In the Alabama market, prime grades retreated $17 per ton, with prices down between $15 and $20 to most producers, while other grades, including shredded scrap and cut grades, settled down $10 per ton.

Detroit has settled, with the remaining mill following the Oct. 4 lead and buying prime and cut grades at a $20-per-ton discount and shredded scrap down $15 from October. Shredded scrap avoided the larger discount because the flow to shredders is already slowing.

“Any further price erosion and the material flow would be severely reduced. This commodity is extremely price elastic (sensitive),” a shredder source said.

The Chicago market, the weakest area in the country, is poised to give up $30 per ton on heavy melt and $15 on turnings, but price reductions on shredded scrap and busheling remain uncertain as one mill buyer has not yet completed his program. Prime sales are being reported at down $30 per ton and shred at down $20.

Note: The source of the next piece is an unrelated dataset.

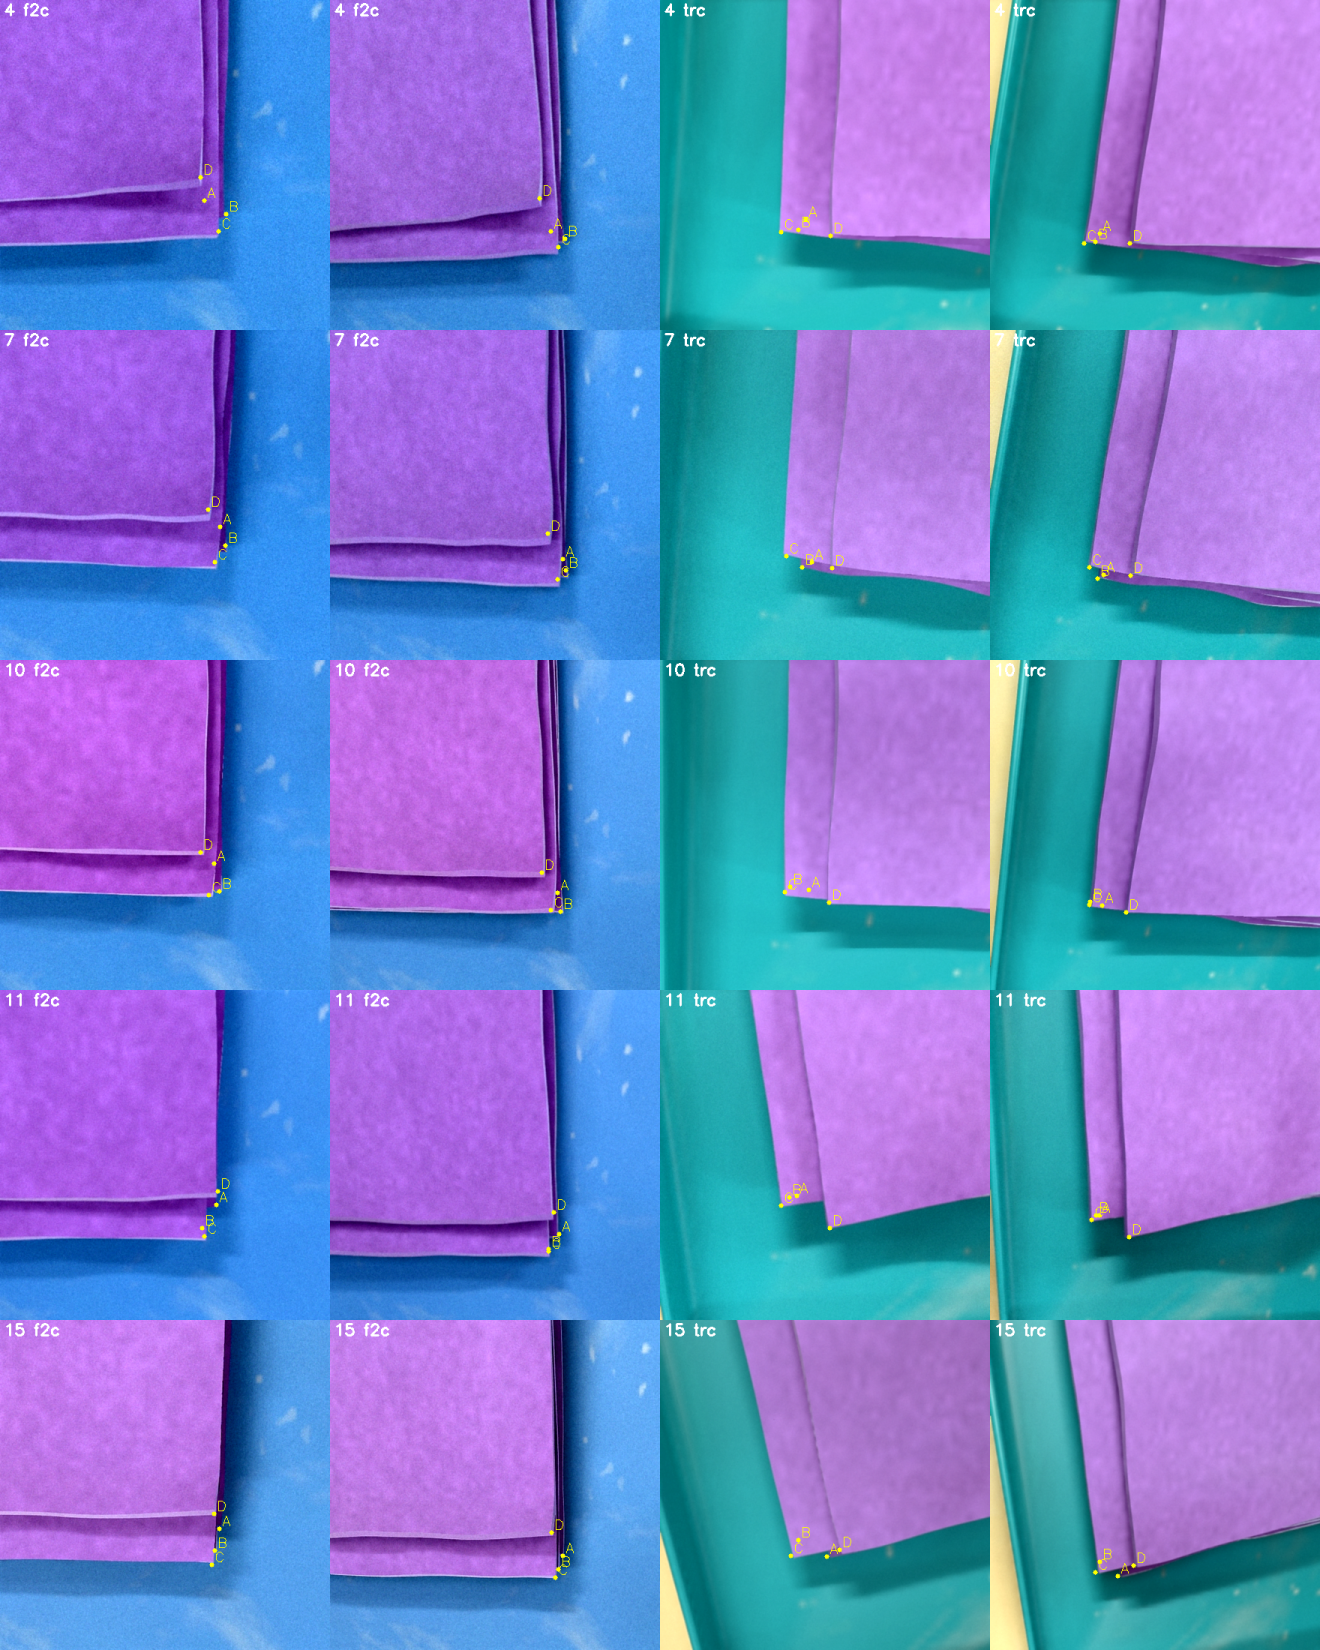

Three of the Chicago-area mills are buying no scrap and one mill is buying less than 10,000 tons, forcing players to springboard material to wherever a home can be found.

One major integrated mill is not buying scrap in any cities where it operates, including Chicago, further dampening the opportunities to sell material.

A “waiting game” is being played out in several markets, with prices yet to settle on volumes already shipped in the Ohio Valley.

Mill buyers in Pittsburgh were hoping to settle Oct. 5, but did not provide strong indications of that happening by late in the day.

“There are no grades really in demand,” one Pittsburgh mill buyer said. “Business is so sketchy and crummy, people are just waiting around to find out what the requirements will be.

“Hamilton (Ontario) is still in limbo,” according to one supplier source in the area who sold some scrap into Detroit and in the South while waiting for the local market to settle.

Another supplier said that an outage at one Hamilton mill was cutting its intake by 40,000 to 50,000 tons this month. “You’d think prices would come down to a level where flows will be increased, but the mills aren’t really too interested in buying,” he said. “It’s a general trend in the industry, not much different in Chicago, Pittsburgh, Detroit—you name it.”

Another Hamilton supplier said demand for prime grades was decreasing, resulting in larger price drops, despite a booming automotive industry that demands the remelted scrap. “Mills have the inventory, so the consumption need isn’t there,” he said. “They also know primes are tied to manufacturing, which is tied to formulas, compared to cut grades that won’t flow at low numbers.”

Another Cleveland supplier held out some hope for flat pricing in November. “It might go sideways tomorrow, you never know. Every time someone isn’t doing anything, you find a window,” he said.

Dan Israeli, New York, contributed to this story.